Дар — это честь. Знак свыше, если не избранности, то хотя бы расположения… но сильный дар — еще и ответственность. Чем выше уровень, тем больше обязательств и пут, которых Гаррету, судя по всему, удалось избежать.
Он не лил свою кровь на Черный алтарь.
Он не приносил клятву.
Он… был отвратительно свободен.
— Вижу, ты понимаешь. Твой брат амбициозен сверхмеры… за троих, скажем так. А род Альваро всегда отличался стремлением к власти. Твой брат… способен. Очень способен. Тебе он кажется человеком недалеким, но это — одна из масок. Твой брат способен нарушить равновесие и выпустить из Бездны тех, кто в ней заперт. Это… многим не по вкусу.
— И мне следует его остановить?
Мэйнфорд поднялся.
Сколько он здесь провел? Час? Два? Все десять? В комнате без окон время чувствовалось иначе, и Мэйнфорд не удивился, если окажется, что в доме провидицы он провел даже не часы — дни.
С дочерей Великой Лалохи станется пошутить.
— Было бы неплохо, — она подала мятую рубаху. — Но не нам указывать тебе, что делать.
— Да неужели.
Раздражение нахлынуло вместе с усталостью. Ладно, секс был хорошим, это стоило признать, но ни один хороший секс не стоит потерянного на пустые разговоры времени.
— Мэйнфорд-мааре, — она все же села, скрестив ноги, нагая и совершенно бесстыдная. Или лучше сказать, совершенная в своем бесстыдстве? — Мне кажется, что я вновь плохо объясняю. Великая Лалоха не требует от тебя принести на алтарь сердце твоего брата.
— Спасибо и на этом.
— Но предупреждает, что на этом алтаре может оказаться твое собственное…

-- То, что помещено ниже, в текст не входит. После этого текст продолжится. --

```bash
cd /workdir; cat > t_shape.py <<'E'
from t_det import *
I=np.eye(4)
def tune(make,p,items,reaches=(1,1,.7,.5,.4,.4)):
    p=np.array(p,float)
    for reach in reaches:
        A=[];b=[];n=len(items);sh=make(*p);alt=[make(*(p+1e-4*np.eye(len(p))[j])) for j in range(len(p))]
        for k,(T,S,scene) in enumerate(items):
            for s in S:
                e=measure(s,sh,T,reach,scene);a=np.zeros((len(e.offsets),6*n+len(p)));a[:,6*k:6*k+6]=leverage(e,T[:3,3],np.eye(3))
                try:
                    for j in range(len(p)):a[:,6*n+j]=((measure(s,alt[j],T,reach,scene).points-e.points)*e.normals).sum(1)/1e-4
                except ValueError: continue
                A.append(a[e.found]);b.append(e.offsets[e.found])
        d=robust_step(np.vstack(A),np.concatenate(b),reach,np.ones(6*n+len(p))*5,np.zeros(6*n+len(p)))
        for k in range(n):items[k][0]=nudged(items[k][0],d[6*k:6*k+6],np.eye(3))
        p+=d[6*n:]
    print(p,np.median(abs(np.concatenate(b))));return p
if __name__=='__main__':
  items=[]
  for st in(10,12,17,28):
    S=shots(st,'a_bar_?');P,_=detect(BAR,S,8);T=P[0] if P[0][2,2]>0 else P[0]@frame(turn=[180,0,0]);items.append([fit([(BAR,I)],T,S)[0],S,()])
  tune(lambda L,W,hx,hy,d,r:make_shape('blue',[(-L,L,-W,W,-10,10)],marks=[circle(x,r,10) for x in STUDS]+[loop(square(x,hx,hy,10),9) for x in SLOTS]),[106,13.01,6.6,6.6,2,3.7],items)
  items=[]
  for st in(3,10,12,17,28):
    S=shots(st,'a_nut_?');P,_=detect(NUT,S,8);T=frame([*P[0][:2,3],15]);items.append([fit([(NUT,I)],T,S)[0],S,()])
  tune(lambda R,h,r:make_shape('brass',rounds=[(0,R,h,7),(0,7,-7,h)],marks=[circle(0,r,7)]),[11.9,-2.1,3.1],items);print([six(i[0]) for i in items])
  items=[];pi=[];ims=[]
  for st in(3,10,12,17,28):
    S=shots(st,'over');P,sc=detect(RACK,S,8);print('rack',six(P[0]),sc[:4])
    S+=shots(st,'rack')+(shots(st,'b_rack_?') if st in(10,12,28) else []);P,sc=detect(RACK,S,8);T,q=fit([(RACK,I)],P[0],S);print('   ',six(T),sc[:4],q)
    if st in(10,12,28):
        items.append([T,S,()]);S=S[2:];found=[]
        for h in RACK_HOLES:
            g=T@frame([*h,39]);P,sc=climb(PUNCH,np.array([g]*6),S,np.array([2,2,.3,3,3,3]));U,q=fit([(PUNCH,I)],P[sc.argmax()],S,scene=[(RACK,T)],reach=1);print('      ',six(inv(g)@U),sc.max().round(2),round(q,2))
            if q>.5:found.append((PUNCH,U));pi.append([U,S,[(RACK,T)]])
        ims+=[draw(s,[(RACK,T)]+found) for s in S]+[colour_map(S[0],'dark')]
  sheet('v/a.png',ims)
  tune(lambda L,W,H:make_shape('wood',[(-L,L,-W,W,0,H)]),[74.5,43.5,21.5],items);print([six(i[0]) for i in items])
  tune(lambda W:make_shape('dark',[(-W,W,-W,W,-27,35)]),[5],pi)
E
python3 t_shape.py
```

Рубашка была мало того, что мятой, так еще и несвежей. И почему-то именно сейчас это обстоятельство безумно злило Мэйнфорда.
— Ему кажется, что его сил достаточно, чтобы удержать цепных псов Бездны… чтобы поставить их служить себе, как то делали масеуалле…
— Погоди… — Мэйнфорд запутался в рукавах, которые переплелись, связались жгутом. — Что делали масеуалле?
— Не все и не всегда. Ты когда-нибудь задумывался над тем, что такое боги?
— Нет.
— Зря. Боги… скажем так, представь себе изначальную силу, обладающую собственной волей и сознанием.
С рукавами Мэйнфорд сражался сосредоточенно, но на провидицу в ее стремлении поделиться откровением, это не действовало.
— Эта сила нематериальна. Она лишена возможности напрямую воздействовать на мир, но однажды были созданы те, кого можно назвать… допустим, посредниками. Слабые существа. Смертные существа. Сосуды, способные вместить каплю этой силы. Искру.
— Образно.
С рукавами он справился и рубашку надел, и с пуговицами завозился.
— Но беда в том, что у этих… сосудов оказались собственные воля и разум, которые мешали им быть просто… инструментом. Нет, порой появляются истинные избранники, но… ты сам знаешь, что это — лишь пустые оболочки, срок жизни которых исчисляется неделями, если не днями. Плоть не способна выдержать чистую силу…
Она наклонила руку, и на розоватой гладкой ладони проступили капли золотой росы.
— Люди были созданы для нужд богов, но представь, что однажды именно люди нашли способ подчинить себе изначальную силу.
— Как?
— Кто знает, Мэйнфорд-мааре.
Она, та, чьи глаза наполнялись живым золотом, и не только глаза. Золотая испарина покрыла лоб и щеки провидицы, а на переносице ее появилась вертикальная складка Спящего Ока.
— Но масеуалле… не все масеуалле, лишь избранные, сумели обуздать силу своих создателей. Они управляли Богами. И восходя к ним на алтаре, наполнялись их силой… и возмещали взятое кровью своих подданных. Однако когда на земли масеуалле явились люди в железных доспехах, оказалось, что боги масеуалле слишком слабы…
— Случилась война, и боги эти были низвергнуты, — завершил Мэйнфорд, не зная, как поступить дальше. Определенно, хамить той, что являлась вышеупомянутою силой, обретшей временное пристанище в теле верной дочери своей, не следовало.